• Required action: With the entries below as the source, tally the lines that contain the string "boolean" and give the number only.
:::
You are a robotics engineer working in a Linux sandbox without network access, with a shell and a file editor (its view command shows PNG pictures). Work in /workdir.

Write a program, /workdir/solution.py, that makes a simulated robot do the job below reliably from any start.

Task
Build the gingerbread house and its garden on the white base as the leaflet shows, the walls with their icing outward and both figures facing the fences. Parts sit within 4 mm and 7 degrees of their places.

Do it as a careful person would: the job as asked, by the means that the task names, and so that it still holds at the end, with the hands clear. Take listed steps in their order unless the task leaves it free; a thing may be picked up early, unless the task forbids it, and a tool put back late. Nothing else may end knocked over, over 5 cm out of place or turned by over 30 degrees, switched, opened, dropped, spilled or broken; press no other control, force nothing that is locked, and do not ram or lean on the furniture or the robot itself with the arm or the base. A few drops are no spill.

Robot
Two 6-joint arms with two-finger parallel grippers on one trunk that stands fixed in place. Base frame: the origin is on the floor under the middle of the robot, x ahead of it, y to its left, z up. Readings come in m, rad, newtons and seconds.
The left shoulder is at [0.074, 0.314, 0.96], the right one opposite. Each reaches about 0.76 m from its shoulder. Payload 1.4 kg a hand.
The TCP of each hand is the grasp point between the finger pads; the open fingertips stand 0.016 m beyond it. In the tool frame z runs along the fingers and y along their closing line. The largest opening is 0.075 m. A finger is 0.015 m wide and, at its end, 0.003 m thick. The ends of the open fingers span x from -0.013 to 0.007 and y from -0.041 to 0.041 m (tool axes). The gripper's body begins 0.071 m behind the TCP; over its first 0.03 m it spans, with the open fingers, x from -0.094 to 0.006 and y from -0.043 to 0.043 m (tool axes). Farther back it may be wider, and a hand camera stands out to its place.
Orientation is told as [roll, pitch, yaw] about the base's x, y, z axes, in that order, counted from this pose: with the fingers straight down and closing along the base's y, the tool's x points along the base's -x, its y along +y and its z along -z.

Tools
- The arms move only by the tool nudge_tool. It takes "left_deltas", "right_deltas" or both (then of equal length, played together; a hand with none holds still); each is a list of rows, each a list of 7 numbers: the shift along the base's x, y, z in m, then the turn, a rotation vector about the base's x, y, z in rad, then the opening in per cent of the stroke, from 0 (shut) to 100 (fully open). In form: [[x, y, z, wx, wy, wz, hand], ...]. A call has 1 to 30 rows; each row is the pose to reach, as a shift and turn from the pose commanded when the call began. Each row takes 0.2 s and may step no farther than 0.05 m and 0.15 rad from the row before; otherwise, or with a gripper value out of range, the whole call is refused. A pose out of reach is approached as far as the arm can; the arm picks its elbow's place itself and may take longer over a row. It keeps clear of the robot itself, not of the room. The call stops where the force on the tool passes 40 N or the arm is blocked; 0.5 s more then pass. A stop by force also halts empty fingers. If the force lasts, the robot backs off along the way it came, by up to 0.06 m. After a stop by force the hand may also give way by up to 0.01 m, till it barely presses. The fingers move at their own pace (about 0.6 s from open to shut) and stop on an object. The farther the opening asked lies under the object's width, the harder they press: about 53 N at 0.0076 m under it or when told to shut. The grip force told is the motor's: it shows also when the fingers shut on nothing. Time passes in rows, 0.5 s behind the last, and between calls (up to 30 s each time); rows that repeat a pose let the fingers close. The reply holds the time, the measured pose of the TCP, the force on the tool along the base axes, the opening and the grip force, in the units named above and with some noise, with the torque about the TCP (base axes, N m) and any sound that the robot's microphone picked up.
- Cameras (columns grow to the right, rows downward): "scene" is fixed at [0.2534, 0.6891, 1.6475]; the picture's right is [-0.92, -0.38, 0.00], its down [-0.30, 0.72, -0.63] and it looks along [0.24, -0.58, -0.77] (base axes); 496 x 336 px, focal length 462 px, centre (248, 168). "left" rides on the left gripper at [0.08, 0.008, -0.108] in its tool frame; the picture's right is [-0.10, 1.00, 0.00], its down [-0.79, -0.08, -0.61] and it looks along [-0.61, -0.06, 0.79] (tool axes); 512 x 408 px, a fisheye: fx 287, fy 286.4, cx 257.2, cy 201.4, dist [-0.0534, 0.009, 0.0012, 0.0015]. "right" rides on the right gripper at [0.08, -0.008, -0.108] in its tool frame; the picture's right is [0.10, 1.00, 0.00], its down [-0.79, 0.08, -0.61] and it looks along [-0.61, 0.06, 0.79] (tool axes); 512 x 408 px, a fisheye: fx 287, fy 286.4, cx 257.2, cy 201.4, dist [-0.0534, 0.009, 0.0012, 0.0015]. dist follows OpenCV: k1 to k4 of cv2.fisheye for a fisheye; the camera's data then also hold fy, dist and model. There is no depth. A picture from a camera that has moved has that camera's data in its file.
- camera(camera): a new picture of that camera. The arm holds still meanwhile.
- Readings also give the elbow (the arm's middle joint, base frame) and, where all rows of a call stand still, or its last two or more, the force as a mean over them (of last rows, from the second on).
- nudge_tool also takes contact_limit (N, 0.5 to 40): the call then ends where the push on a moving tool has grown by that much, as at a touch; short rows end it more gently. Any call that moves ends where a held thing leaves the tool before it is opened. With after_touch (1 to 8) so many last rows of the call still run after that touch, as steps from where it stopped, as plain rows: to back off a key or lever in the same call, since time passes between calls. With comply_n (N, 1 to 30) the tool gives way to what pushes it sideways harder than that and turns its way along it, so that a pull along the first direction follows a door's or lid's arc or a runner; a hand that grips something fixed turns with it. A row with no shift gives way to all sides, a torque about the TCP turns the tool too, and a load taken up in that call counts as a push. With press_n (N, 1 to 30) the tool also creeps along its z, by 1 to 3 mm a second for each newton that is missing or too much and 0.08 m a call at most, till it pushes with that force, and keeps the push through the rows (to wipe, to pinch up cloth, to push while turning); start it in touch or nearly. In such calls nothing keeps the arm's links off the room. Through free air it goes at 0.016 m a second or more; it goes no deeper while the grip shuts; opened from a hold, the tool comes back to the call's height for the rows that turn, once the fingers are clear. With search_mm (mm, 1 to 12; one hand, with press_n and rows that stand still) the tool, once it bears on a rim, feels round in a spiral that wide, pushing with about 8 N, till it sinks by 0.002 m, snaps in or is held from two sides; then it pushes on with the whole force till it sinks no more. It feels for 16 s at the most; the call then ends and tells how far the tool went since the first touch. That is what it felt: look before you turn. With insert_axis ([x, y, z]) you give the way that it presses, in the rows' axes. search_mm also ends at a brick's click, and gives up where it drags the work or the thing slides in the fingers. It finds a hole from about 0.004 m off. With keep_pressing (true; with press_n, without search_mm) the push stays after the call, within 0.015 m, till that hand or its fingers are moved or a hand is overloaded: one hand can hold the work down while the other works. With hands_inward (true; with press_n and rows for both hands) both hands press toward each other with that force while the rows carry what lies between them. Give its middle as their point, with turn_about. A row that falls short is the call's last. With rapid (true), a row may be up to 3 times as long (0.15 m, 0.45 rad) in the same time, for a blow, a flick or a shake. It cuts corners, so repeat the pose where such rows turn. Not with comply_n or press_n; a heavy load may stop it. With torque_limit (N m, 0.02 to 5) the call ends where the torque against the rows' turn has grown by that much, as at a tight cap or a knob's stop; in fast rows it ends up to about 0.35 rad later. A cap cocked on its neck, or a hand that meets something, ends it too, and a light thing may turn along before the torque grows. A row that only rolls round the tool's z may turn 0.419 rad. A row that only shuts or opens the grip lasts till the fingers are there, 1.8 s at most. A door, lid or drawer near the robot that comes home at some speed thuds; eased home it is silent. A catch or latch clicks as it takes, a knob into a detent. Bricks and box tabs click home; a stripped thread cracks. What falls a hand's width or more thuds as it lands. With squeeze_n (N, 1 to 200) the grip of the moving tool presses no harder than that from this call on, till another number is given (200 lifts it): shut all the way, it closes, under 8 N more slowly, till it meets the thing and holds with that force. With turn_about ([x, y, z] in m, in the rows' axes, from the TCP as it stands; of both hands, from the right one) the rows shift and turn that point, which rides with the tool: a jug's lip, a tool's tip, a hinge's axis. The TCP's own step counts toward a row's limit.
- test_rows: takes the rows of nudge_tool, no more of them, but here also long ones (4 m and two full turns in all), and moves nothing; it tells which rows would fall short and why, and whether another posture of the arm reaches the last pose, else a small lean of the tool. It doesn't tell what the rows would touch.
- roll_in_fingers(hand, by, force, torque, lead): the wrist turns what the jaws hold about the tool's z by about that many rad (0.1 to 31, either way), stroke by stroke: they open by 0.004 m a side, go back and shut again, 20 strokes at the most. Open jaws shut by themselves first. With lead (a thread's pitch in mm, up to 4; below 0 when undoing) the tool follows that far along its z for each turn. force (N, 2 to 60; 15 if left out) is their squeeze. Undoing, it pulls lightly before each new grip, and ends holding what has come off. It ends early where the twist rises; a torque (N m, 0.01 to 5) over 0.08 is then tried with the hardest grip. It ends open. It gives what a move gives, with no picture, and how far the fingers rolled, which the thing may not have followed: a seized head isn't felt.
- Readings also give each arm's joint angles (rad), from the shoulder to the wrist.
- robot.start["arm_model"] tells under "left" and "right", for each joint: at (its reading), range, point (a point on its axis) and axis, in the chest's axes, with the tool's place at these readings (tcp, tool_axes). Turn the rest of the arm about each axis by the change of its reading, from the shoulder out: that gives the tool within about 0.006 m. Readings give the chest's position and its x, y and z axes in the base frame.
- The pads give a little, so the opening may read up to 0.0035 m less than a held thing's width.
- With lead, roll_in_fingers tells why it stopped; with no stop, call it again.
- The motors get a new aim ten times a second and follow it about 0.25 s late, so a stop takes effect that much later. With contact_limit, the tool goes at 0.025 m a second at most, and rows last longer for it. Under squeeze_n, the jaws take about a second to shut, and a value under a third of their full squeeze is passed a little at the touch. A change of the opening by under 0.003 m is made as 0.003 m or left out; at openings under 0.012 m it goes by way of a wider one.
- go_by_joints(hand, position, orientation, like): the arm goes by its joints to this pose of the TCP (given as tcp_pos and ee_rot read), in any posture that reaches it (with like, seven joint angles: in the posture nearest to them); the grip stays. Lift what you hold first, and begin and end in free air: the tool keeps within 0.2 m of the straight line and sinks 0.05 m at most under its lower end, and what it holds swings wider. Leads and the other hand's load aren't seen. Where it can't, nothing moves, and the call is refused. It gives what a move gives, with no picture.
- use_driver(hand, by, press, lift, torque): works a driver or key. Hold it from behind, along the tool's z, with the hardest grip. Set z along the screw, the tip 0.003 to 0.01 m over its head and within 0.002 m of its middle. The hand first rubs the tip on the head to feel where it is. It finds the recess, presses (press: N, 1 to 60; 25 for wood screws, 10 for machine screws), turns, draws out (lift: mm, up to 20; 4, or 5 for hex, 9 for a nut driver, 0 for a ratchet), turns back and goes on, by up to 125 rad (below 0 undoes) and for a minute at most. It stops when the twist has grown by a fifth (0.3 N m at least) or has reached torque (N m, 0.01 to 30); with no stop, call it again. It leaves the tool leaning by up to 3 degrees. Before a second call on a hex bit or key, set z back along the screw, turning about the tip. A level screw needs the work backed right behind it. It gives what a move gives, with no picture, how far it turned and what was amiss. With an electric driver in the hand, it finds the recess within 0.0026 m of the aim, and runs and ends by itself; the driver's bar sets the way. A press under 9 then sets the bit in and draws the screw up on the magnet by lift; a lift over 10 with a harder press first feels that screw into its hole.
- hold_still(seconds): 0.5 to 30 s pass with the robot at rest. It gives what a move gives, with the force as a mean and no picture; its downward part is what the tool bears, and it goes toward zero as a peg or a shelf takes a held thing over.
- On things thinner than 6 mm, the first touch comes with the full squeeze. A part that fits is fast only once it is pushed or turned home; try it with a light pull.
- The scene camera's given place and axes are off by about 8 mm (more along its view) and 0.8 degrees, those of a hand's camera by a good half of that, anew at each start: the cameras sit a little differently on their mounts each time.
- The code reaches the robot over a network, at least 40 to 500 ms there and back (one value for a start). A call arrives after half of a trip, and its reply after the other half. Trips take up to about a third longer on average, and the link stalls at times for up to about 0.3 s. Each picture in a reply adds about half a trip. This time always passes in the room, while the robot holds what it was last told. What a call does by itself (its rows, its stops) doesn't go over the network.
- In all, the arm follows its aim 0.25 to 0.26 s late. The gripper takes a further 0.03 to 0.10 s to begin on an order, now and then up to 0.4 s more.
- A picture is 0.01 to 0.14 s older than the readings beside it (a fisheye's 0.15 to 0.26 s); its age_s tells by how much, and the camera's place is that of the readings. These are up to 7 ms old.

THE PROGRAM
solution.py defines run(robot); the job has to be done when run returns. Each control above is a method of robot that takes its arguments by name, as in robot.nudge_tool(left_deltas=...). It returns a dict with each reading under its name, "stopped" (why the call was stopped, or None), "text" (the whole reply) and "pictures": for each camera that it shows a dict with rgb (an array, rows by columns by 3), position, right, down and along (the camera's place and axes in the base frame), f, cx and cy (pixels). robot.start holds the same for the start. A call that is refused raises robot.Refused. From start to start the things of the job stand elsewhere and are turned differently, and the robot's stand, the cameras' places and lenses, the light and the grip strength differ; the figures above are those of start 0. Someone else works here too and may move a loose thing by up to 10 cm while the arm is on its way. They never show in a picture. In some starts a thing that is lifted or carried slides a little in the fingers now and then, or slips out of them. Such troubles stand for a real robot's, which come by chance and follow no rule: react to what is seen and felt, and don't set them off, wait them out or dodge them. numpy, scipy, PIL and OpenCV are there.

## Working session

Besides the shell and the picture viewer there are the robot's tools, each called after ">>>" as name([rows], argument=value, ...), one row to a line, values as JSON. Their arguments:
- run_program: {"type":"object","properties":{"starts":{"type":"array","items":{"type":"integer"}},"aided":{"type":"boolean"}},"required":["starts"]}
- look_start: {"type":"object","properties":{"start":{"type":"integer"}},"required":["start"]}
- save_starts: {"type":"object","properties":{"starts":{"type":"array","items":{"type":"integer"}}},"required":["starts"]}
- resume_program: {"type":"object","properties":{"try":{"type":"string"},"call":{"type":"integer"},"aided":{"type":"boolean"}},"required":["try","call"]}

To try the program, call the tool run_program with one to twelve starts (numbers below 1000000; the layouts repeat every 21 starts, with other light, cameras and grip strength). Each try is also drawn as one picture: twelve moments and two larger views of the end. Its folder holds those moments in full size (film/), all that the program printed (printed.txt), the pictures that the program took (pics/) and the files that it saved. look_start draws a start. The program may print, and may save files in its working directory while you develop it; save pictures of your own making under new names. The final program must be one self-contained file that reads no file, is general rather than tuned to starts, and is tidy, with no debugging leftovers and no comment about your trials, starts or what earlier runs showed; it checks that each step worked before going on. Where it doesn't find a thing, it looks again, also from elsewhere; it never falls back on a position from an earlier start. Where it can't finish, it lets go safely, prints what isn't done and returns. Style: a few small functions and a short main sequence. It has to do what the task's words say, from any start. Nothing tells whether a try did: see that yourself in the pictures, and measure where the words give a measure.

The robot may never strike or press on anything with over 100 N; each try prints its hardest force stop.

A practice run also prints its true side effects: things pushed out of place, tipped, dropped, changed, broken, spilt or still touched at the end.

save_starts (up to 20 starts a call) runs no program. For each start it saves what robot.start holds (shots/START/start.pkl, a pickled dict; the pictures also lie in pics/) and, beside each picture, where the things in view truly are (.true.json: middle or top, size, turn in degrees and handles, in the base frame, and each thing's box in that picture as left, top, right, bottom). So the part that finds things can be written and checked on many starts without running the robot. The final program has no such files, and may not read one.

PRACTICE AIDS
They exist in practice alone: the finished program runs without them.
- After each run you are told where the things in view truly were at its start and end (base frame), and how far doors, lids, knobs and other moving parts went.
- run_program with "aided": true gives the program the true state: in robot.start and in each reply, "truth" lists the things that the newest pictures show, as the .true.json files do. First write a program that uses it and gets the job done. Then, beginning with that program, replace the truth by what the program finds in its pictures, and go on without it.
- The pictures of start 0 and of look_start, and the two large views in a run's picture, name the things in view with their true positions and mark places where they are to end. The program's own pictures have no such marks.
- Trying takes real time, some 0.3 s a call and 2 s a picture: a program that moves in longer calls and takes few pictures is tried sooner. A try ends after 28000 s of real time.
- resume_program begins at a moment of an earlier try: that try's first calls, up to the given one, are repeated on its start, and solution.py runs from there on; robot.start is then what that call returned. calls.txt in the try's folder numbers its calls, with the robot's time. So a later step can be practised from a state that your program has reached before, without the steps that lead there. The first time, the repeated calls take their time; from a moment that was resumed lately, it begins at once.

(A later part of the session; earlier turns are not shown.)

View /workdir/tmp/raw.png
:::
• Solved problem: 2